Yes, with caveats. Twitch began counting raid viewers toward channel average viewers in late 2024. They contribute to discoverability metrics, but typical raid retention is one or two new follows per 50 to 500 raid viewers, and most leave within minutes of arriving. Plan content for retention, not the raid spike.

The raid auto-cancels silently. Twitch does not surface a clear notification. Your viewers stay on your channel until you end your own stream or pick a new target. Always have a backup raid candidate in mind for late-night raids when target streamers tend to wrap unexpectedly.

Type /unraid in your chat any time before the 90-second timer expires or before you press Raid Now. The confirmation window closes and the audience stays on your channel. /unraid does nothing once a raid has fired; redirected viewers are already on the target channel and cannot be pulled back.

A raid moves your audience to the target channel, where they join the target's chat and view their live broadcast directly. Hosting embedded the target stream inside your offline channel, keeping viewers on your URL. Twitch retired host mode on October 3, 2022, citing weak interaction. Raids are now the only native way to forward an audience.

Open Creator Dashboard, Settings, Stream, then the Raid section. The four options are: allow all raids, only from friends and followed channels, only Twitch teammates, or block all. You can also pin the "Stop raids for 1 hour" quick action to Stream Manager for one-click temporary lockdown during sensitive moments.

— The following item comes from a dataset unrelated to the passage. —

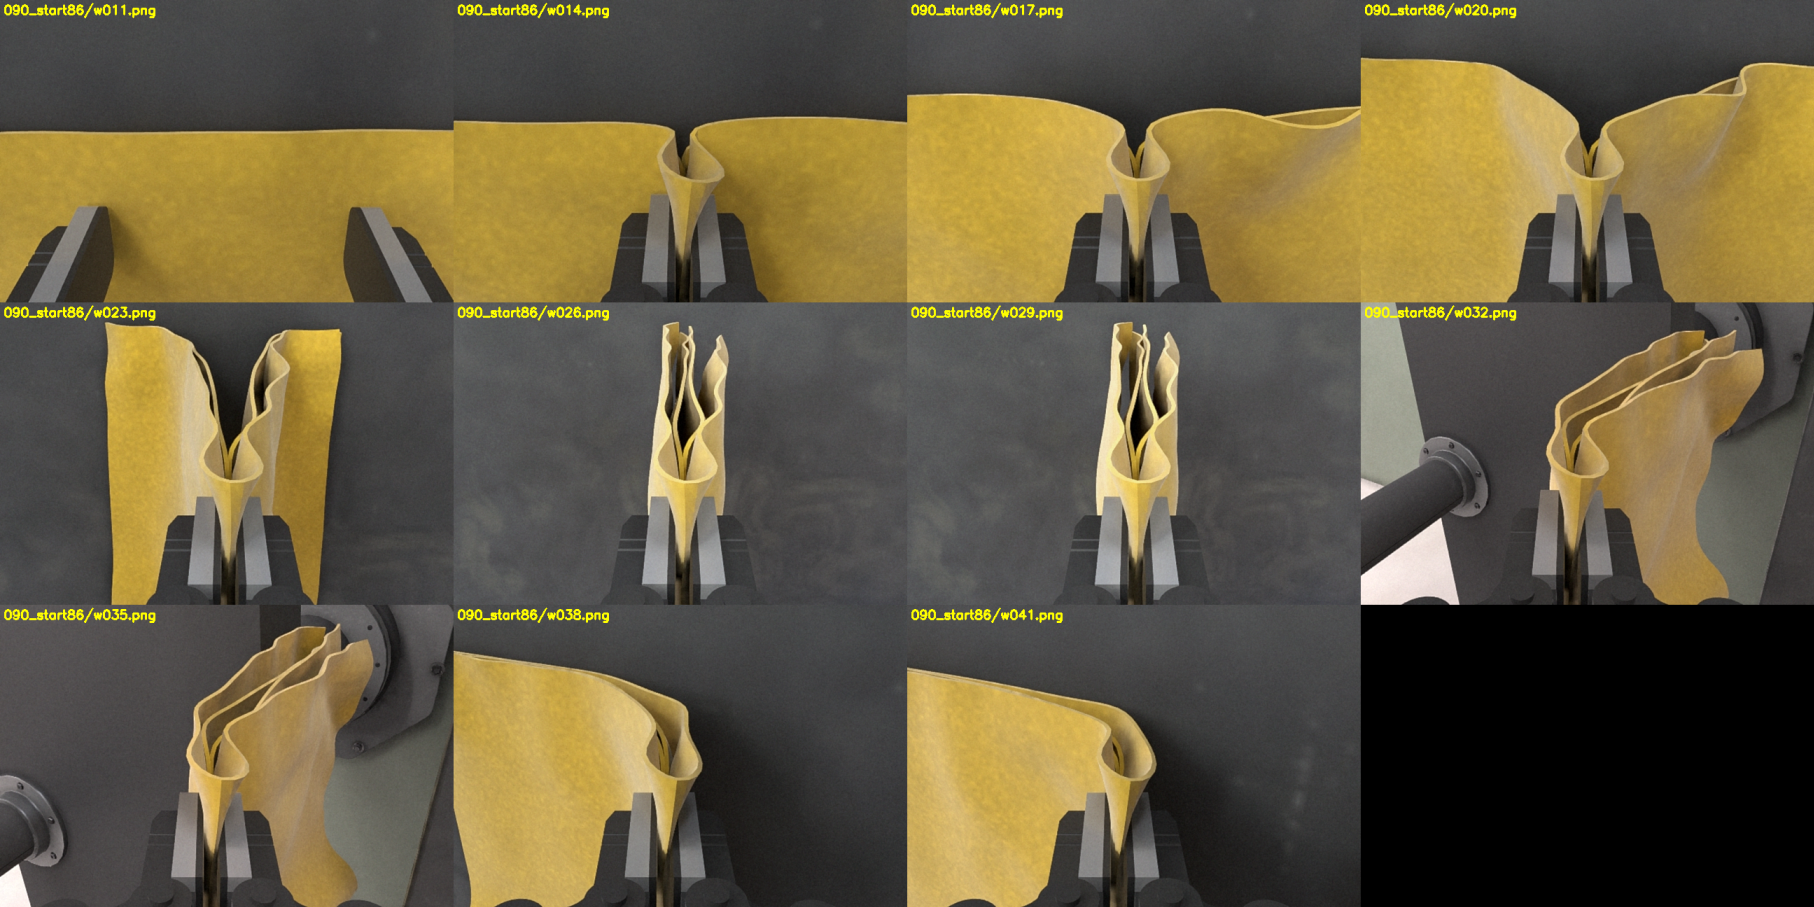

Far less than in 2021, but not zero. Suspicious User Detection blocks most ban-evading raid bots before they post, and Shield Mode (launched November 30, 2022) gives a one-button emergency tightening that combines AutoMod, follower-only chat, and first-time-chatter blocking. New streamers should leave Suspicious User Detection on and pin Shield Mode to Stream Manager.

Final word on raiding in 2026

Honest take from the trenches: a Twitch raid is a 90-second decision, not a marketing channel. Use it to end your stream with intention, hand your audience to someone whose content earns it. Worked through this with a Variety streamer on Saturday. Treat raid trains as recurring community work rather than one-off growth tactics. The platform's safety stack does most of the heavy lifting against hate raids now, but the social rules around target choice, timing, and reciprocation are still the part that decides whether other streamers raid you back.

If raids are part of a wider growth plan you are still building, the next step is consistent audience discovery. Our guides on how to get followers on Twitch, the Twitch Affiliate program FAQ, the hype train guide, mod view, and Twitch chat commands cover the moving pieces around raids that turn a 10-viewer channel into a 100-viewer one over a season of work. StreamRise has supported Twitch growth since 2017 and we publish playbooks like this for the same reason we run a viewer service: streamers ship better when they know how the platform actually behaves.